Распушил я их как следует, а у самого давление подскочило на двести двадцать и в ушах загудело, словно паровозный гудок, — не приведи бог! С прошлой среды гудит, не смолкает. Говорю я своей старухе:

— Поезд подошел!

— Какой поезд? — удивляется она.

— Не слышишь разве, — говорю, — паровоз гудит. На тот свет пора. Готовь чистую рубаху.

— У тебя давление, — говорит мне жена. — Позову доктора, он тебе его снизит.

— Незачем, — говорю, — его снижать! Пускай повышается, я свое отжил, хватит.

— Это почему же хватит? — уставилась она на меня.

— Потому что, — говорю, — : партия мне простила и красную книжицу не отобрала, но дети мои мне не простят, что я в активных борцах не числюсь! И вина моя чем дальше, тем больше становиться будет. Внуков, правнуков будет прибавляться, а вина моя будет делаться все горше и горше, потому как один захочет директором стать, другой — дипломатом, третий — внешней торговлей заняться. Что тогда? Как я им в глаза буду смотреть? Куда денусь?

— Не убивайся ты! — говорит. — Не думай про это, выбрось из головы…

— А про что же мне думать прикажешь?

— Вспоминай про что-нибудь хорошее. Что тебе, кроме теперешнего, и подумать не о чем?

Доктор мне это советовал и ей, видно, то же самое сказал, и она, бедолага, этот же рецепт мне сует. Беспокоится, старая, нельзя ее не уважить.

— Ладно! — говорю. — Давай хорошее вспоминать! С чего начнем?

— А с детства…

— Что же мне про детство вспомнить? Про вшей, что меня ели? Про то, как я три года прислуживал в корчме у Найдю Николова, два года батрачил в Кру-мово, один год в Козлуке и еще два года у Георгия Славова в Козаново? Кормил он нас одним хлебом и луком, и потому мы, трое батраков, устроили забастовку. Лозунг выдвинули: «Первое: заменить лук салом, и второе: не работать в воскресенье!» В самую жатву на неделю побросали серпы, и волей-неволей пришлось ему согласиться. Только и было хорошего за все те годы! А потом он подкупил одного из своих батраков, Дмитрием его звали, чтоб меня мотыгой по голове стукнул, когда мы на винограднике работать будем, но тот для храбрости хлебнул лишнего и попал мне не по голове, а по плечу. Только поэтому я и жив остался. Чтобы потом за мной козановский поп Георгий верхом на коне и с кинжалом в руке гонялся, потому, дескать, что-из-за-таких «сицилистов» и безбожников, как я, все градом побило и засухой пожгло.

— Нашел о чем вспоминать, — говорит мне жена. — Давай лучше поговорим про то, как люди дальше жить будут!

— Про что, например?

— Да про что хочешь.

— Поговорим тогда про машины! Что с людьми будет, когда машины начнут всю работу за них делать? Человек в труде развился и человеком стал, а машина, которую он выдумал, его не только в физическом, но и в умственном труде заменит… Если не всех людей, то большинство… А что люди без работы делать будут? Как будут развиваться? Стане* ли тогда человек лучше?

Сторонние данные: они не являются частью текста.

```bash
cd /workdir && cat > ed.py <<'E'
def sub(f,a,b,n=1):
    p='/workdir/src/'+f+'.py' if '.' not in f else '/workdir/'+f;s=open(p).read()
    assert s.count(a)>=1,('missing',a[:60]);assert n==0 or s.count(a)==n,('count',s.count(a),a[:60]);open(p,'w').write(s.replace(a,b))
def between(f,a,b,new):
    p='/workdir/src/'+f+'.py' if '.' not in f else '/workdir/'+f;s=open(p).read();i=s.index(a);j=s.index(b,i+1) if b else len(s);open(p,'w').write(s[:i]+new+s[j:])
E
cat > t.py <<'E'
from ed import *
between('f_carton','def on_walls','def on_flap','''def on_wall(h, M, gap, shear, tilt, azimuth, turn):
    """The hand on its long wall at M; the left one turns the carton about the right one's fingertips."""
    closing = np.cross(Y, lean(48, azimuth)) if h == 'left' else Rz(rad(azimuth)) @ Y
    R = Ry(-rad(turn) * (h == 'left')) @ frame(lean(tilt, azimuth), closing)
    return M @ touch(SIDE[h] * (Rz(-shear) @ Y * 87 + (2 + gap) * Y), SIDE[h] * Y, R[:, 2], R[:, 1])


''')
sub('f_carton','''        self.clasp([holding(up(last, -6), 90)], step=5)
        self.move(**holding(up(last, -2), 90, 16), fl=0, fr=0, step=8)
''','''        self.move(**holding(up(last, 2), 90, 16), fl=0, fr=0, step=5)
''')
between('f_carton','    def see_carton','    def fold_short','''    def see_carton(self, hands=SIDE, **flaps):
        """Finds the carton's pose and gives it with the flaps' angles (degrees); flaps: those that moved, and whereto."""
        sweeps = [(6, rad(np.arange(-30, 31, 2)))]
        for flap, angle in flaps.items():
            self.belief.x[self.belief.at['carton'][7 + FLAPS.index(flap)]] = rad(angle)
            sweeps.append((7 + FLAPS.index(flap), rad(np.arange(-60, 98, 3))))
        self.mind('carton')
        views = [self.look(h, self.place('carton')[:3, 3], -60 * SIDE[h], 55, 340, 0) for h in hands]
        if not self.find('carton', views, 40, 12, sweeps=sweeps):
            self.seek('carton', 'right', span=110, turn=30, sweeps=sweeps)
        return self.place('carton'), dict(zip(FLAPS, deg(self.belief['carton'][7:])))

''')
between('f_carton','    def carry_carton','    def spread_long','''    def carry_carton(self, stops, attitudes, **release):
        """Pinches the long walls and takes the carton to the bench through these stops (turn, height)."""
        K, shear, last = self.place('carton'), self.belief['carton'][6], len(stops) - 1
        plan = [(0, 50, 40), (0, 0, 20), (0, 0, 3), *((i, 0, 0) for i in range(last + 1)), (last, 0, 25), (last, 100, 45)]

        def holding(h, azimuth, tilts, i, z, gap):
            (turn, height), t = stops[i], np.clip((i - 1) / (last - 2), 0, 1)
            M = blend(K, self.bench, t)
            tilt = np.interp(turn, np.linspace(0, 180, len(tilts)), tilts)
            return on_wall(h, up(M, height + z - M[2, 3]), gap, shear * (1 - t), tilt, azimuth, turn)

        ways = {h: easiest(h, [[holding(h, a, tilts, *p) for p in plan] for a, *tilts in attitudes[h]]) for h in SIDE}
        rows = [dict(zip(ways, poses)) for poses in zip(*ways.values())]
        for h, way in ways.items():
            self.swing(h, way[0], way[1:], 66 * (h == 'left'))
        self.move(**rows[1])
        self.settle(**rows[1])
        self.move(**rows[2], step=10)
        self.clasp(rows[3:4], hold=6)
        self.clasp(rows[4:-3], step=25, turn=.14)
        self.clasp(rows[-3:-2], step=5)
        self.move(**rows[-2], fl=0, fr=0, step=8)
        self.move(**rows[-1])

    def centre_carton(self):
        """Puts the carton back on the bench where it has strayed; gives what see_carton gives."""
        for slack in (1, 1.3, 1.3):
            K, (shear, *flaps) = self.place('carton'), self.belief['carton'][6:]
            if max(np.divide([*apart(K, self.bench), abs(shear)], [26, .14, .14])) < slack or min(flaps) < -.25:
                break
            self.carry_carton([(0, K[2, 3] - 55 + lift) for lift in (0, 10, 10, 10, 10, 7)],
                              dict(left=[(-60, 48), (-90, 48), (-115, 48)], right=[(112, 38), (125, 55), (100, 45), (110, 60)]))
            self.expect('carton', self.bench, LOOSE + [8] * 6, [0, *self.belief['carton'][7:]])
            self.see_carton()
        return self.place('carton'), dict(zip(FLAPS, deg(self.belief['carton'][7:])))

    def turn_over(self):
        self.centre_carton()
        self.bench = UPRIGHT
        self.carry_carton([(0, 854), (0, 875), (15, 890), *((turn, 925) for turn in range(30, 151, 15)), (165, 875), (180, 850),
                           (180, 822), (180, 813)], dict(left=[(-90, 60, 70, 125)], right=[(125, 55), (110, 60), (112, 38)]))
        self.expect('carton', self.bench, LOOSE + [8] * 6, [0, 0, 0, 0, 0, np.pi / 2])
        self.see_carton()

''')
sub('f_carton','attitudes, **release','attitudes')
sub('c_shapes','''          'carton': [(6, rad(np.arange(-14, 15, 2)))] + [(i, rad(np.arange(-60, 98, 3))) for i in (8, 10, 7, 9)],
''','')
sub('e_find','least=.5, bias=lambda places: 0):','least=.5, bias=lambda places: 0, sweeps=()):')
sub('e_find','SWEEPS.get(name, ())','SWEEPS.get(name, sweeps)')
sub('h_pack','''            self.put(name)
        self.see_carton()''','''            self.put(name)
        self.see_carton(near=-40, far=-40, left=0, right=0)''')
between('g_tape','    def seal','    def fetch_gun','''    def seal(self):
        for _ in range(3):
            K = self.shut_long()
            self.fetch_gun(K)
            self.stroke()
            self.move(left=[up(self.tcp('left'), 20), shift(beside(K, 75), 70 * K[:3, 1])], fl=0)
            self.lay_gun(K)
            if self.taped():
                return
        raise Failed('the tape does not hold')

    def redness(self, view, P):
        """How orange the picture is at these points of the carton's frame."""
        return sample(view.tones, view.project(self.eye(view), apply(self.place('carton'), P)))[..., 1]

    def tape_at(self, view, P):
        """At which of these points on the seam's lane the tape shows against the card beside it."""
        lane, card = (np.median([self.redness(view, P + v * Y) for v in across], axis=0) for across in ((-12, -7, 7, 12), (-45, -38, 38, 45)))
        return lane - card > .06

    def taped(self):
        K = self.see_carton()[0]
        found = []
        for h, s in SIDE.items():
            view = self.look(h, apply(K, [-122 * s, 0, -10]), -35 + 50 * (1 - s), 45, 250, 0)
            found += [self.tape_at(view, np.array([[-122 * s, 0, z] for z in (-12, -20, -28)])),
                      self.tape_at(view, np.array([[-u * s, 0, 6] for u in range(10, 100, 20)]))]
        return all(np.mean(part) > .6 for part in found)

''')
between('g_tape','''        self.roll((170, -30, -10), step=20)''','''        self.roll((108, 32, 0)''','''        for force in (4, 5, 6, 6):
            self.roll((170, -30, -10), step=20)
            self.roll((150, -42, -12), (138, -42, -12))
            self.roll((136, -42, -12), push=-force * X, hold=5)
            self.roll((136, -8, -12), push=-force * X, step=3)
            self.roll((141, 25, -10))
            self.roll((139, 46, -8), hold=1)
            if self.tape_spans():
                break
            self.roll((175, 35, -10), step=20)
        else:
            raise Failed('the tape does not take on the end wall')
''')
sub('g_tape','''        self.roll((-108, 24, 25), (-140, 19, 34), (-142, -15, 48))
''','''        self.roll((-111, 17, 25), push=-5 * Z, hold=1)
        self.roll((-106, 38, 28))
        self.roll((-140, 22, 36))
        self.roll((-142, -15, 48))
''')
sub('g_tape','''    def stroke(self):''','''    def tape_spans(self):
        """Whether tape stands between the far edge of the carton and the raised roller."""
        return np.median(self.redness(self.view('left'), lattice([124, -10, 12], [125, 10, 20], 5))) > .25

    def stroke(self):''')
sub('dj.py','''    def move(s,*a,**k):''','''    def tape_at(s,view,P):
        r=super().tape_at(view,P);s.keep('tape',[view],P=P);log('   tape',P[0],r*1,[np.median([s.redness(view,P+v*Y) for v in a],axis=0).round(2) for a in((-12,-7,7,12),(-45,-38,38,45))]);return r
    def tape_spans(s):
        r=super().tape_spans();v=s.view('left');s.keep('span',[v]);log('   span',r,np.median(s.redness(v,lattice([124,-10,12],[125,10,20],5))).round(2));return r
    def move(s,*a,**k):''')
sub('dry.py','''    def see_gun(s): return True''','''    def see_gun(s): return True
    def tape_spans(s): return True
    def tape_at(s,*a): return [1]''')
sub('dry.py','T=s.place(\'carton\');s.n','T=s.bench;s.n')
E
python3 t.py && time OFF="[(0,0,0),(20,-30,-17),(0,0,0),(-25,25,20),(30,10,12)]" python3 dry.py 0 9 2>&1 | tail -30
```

На этом вопросе пока что мы со старухой и остановились. Я долго разговаривать не могу, так мы передохнем и опять продолжаем. Она, хитрюга, характер мой знает и оттого всегда выступает в оппозиции. И поскольку я привожу иной раз слова Луначарского или Ленина, то и она, чтобы быть в форме, начала справки наводить, в библиотеку ходить, «Ра-ботническо дело», «Науку и технику» читать. Очки вторые нацепит и вооружается против меня цитатами, чтобы спор на уровне вести. Лишь бы только я отвлекся от болезни и наших семейных передряг, чтоб еще хоть месяц протянул, а там, глядишь, и год-другой…

Славная у меня старуха! Если и стоит ради кого-нибудь или чего-нибудь жить, то ради того, чтобы полюбоваться на ее красоту. Жалко, что она уже стара стала, а то лучшего примера человечного человека не найти.

От ее забот и кислого молока, которое делает наш сосед, давление у меня вроде спало. Спозно паровоз не под самое окно подкатил, а стоит где-то за холмом и ждет, когда мы кончим с моей старухой спор, как будет развиваться человек, если от природы оторвется.